2 April 2017
We’re drowning in data. Structured data, semi-structured data, multi-structured data, unstructured data, fast data, “Big Data”: in an increasingly digital world we create more and more data every single day. According to an IDC report the global growth in data volumes amounts to about 60% per year. That means it will grow tenfold every five years! That kind of exponential growth is difficult to fathom. Because of all the opportunities for discovery and innovation, the McKinsey Global Institute labelled Big Data “the next frontier for innovation, competition and productivity.”
Every piece of data is stored because someone, somewhere, gets value from it. Storing data itself is not the point, obviously. We extract value for the business by analysing all these data. The importance of analytics is becoming evident to more and more people. Management books like “Super Crunchers” (Ayres, 2006), “Competing on Analytics” (Davenport & Harris, 2007), “Data Driven” (Redman, 2008), or “The Signal and the Noise” (Silver, 2012), have to helped to raise this awareness. The growing appreciation for the value data can bring to an organization has led to these topics now appearing on the agenda of board meetings.
The time has come to take our data science profession as serious as is merited by the value of decisions riding on it.
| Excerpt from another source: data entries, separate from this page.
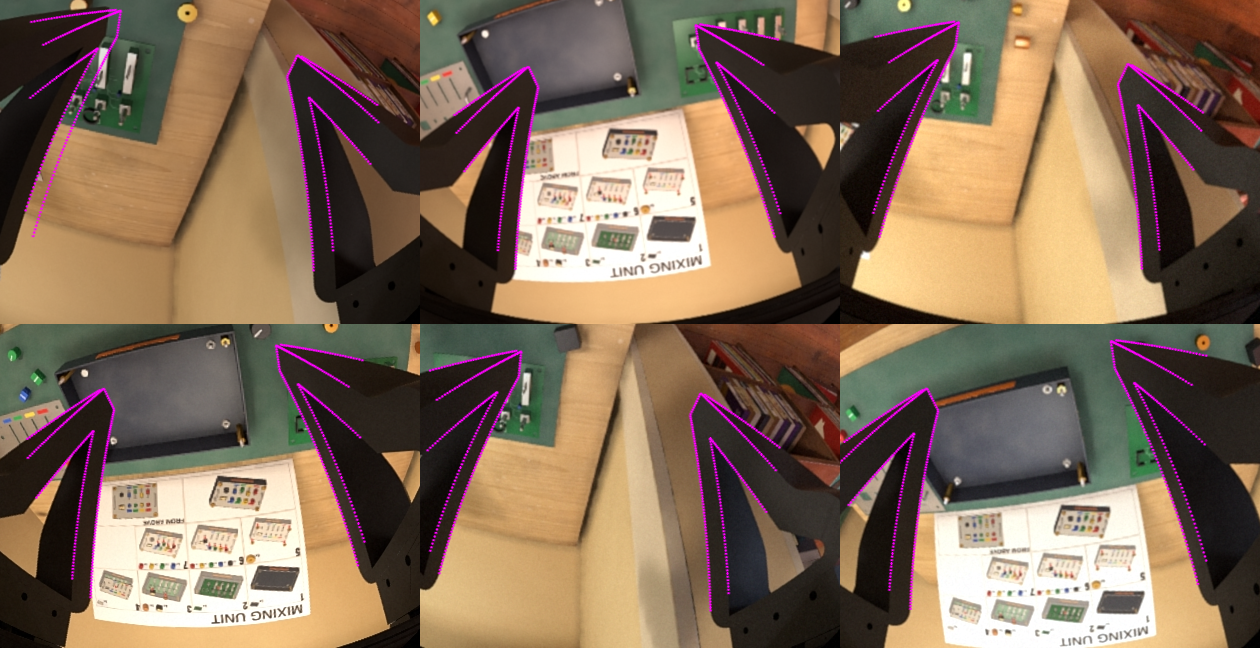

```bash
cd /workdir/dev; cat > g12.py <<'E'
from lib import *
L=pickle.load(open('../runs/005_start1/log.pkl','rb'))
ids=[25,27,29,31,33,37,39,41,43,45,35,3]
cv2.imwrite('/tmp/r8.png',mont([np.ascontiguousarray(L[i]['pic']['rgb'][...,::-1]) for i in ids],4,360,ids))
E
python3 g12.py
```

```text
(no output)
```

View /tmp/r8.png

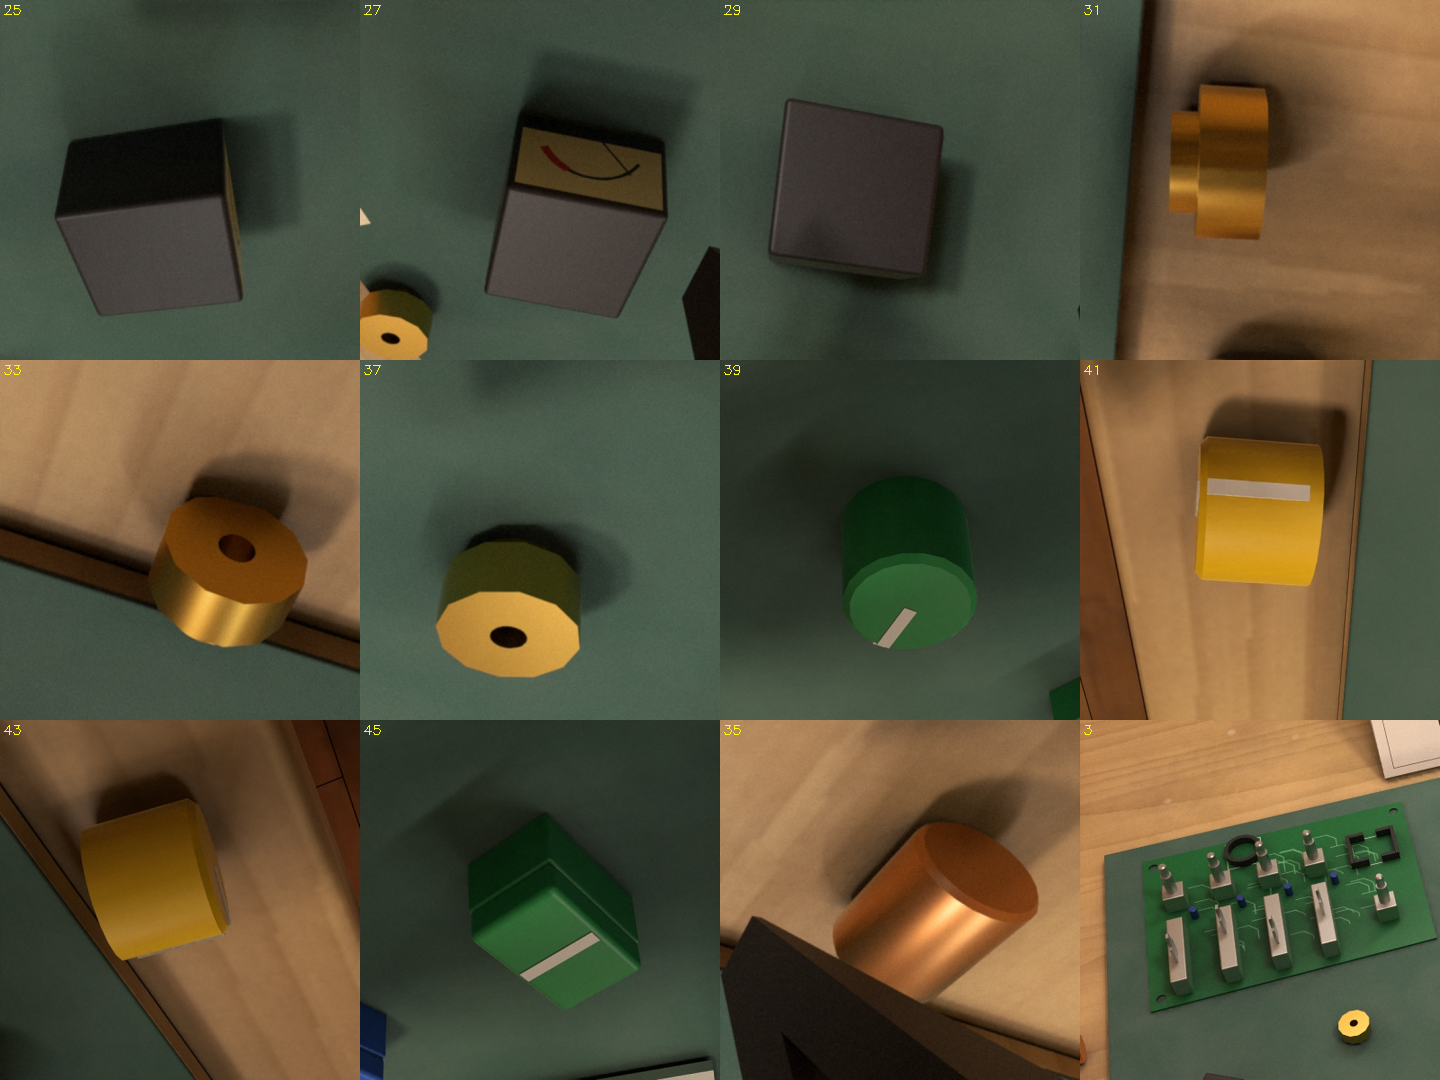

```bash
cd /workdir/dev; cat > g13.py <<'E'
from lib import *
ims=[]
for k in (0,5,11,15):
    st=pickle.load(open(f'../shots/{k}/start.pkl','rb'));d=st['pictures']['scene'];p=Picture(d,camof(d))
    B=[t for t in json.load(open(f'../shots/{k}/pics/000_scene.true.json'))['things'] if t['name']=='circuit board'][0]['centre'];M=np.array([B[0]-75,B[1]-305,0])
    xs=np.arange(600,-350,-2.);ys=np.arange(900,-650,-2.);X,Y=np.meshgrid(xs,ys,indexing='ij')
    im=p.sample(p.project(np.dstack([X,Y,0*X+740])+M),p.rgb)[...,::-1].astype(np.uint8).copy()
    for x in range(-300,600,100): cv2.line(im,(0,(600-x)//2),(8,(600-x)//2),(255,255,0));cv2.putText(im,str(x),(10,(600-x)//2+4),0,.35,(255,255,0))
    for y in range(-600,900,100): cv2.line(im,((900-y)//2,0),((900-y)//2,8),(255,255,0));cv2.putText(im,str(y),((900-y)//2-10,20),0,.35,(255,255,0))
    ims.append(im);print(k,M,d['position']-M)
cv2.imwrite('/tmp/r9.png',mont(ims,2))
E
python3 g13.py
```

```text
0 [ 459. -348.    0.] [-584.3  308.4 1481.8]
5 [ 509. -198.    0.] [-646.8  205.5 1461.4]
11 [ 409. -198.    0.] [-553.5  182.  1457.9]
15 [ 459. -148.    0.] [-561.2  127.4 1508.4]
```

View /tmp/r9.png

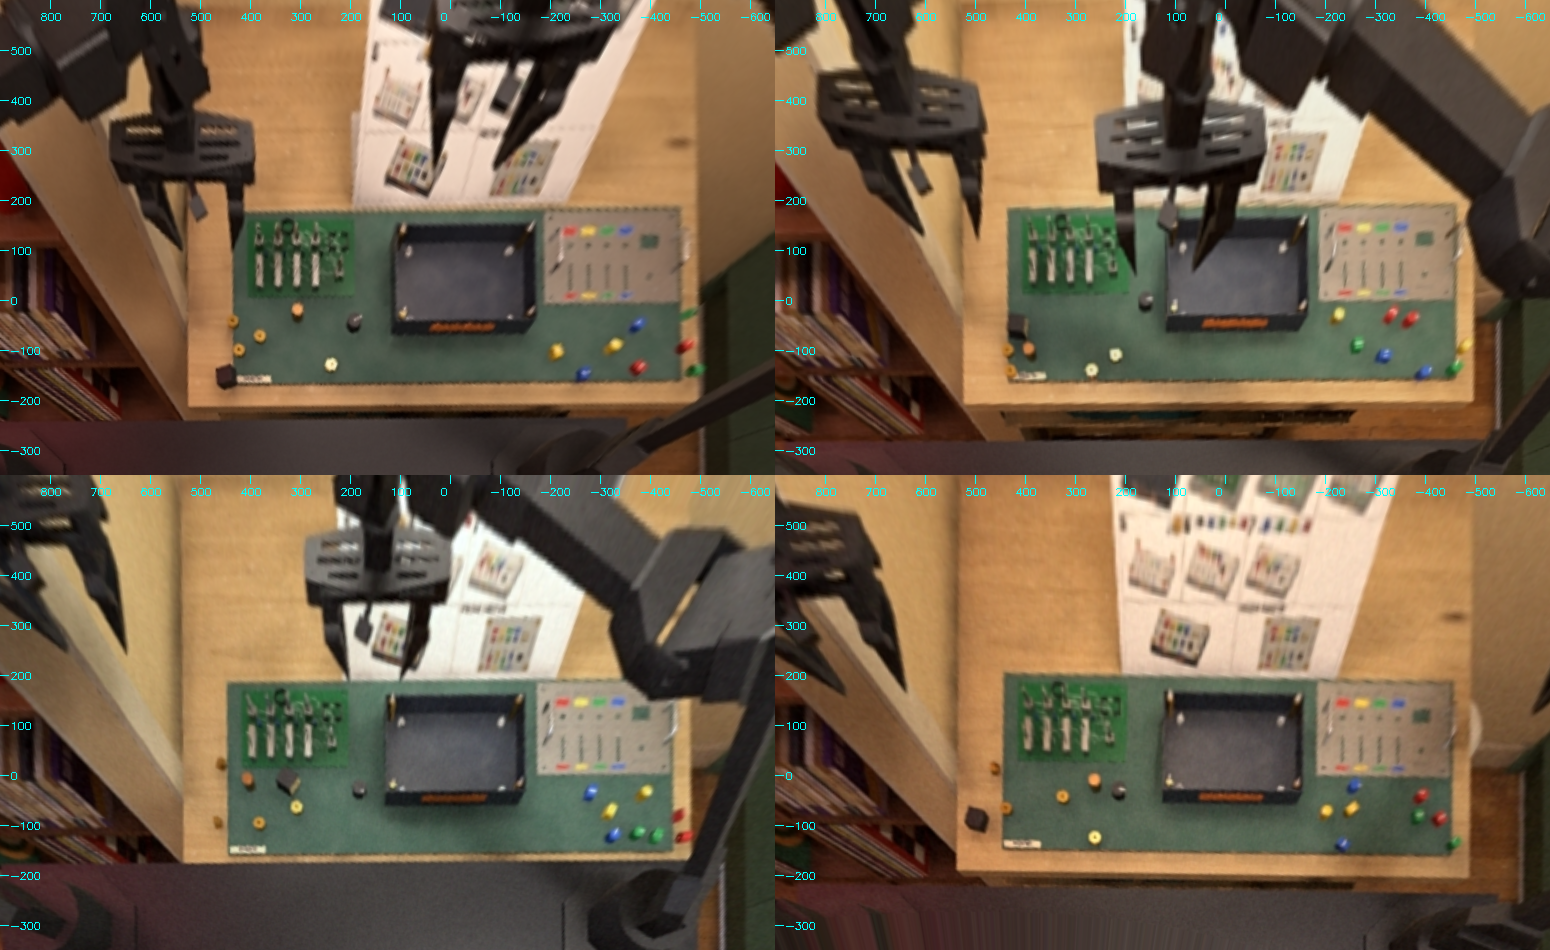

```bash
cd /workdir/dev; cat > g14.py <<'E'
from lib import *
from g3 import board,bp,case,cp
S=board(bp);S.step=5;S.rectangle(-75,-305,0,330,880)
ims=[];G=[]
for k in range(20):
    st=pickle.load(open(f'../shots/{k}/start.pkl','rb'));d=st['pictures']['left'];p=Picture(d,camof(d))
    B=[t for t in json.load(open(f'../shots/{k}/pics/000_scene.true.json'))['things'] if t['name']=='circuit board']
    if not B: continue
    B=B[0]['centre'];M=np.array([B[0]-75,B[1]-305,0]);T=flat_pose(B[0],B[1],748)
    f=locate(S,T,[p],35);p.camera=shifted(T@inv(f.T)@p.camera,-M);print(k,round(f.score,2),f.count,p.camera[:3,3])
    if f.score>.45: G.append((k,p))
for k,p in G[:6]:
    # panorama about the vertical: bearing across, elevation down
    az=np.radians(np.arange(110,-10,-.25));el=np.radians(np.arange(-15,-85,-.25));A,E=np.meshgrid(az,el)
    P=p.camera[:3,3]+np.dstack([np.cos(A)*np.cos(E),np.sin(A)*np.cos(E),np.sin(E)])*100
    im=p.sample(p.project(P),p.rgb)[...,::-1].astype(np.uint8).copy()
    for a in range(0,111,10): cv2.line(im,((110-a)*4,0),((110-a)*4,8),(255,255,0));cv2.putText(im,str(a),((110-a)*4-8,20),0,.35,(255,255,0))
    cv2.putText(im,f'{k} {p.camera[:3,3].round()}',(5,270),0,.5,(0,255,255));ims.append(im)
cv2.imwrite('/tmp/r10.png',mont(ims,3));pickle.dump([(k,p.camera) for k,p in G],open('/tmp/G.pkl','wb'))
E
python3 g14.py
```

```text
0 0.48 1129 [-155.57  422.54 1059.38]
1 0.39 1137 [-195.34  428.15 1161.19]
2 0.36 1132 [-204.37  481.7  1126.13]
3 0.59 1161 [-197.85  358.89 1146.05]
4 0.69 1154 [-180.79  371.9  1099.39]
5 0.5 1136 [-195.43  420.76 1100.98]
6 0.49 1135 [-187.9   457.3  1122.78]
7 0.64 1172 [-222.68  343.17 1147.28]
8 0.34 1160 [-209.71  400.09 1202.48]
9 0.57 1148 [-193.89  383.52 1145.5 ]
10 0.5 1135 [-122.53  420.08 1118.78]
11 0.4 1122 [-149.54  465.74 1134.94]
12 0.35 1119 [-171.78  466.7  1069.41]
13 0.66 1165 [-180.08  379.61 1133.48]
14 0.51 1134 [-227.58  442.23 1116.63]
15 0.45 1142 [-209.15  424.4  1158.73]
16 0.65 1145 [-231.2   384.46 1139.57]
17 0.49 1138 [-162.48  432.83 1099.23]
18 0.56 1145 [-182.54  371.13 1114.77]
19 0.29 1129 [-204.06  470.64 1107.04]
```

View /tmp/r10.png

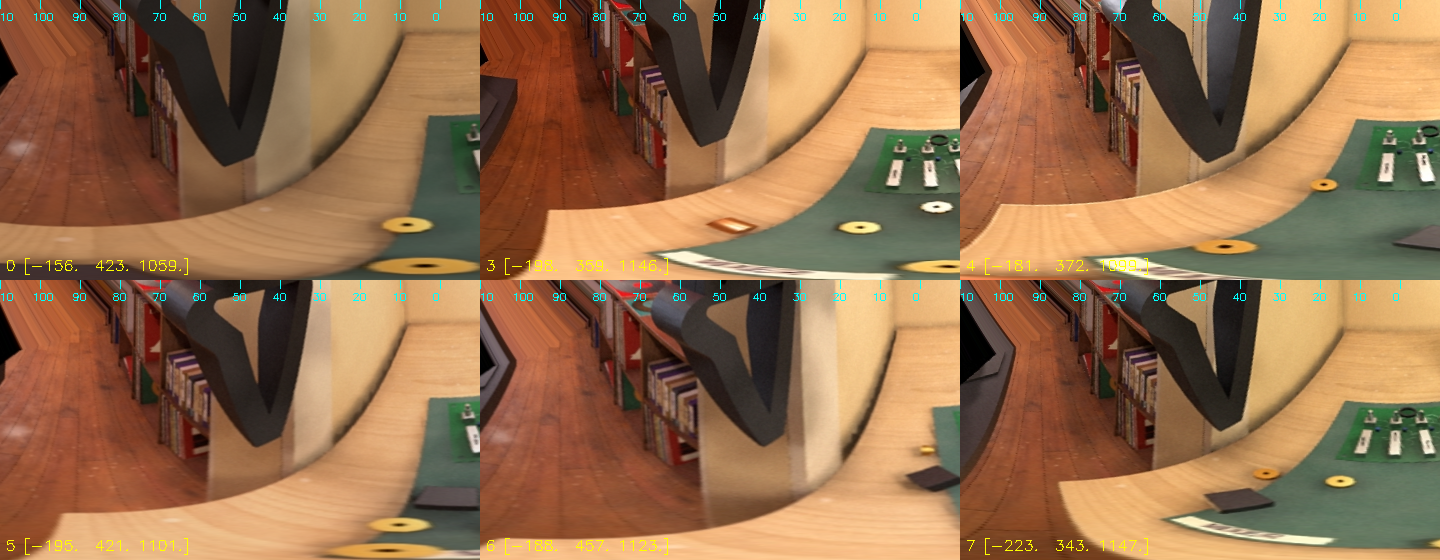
It is about time we start governing our data assets as rigorously as other (tangible) corporate assets. If a balance sheet needs to be auditable, and Registered Accountants have to study for many years to earn their qualification, then how come we don’t hold the same expectations about data quality and the level of professionalism from our data analysts? After all, it is advanced analytics that drive ever more crucial business decisions.
In a business world that is changing ever faster, wins or losses on the competitive battlefield hinge on leveraging data assets slightly better than your rivals. In particular, proprietary data assets are one of the few sustainable sources of competitive advantage. Your talent can be lured away by head-hunters. As soon as innovative product designs hit the market, they can be copied by the competition. But companies never ever share their data with the public, and they will therefore never become available to competitors. Proprietary data are like a gift that keeps on giving.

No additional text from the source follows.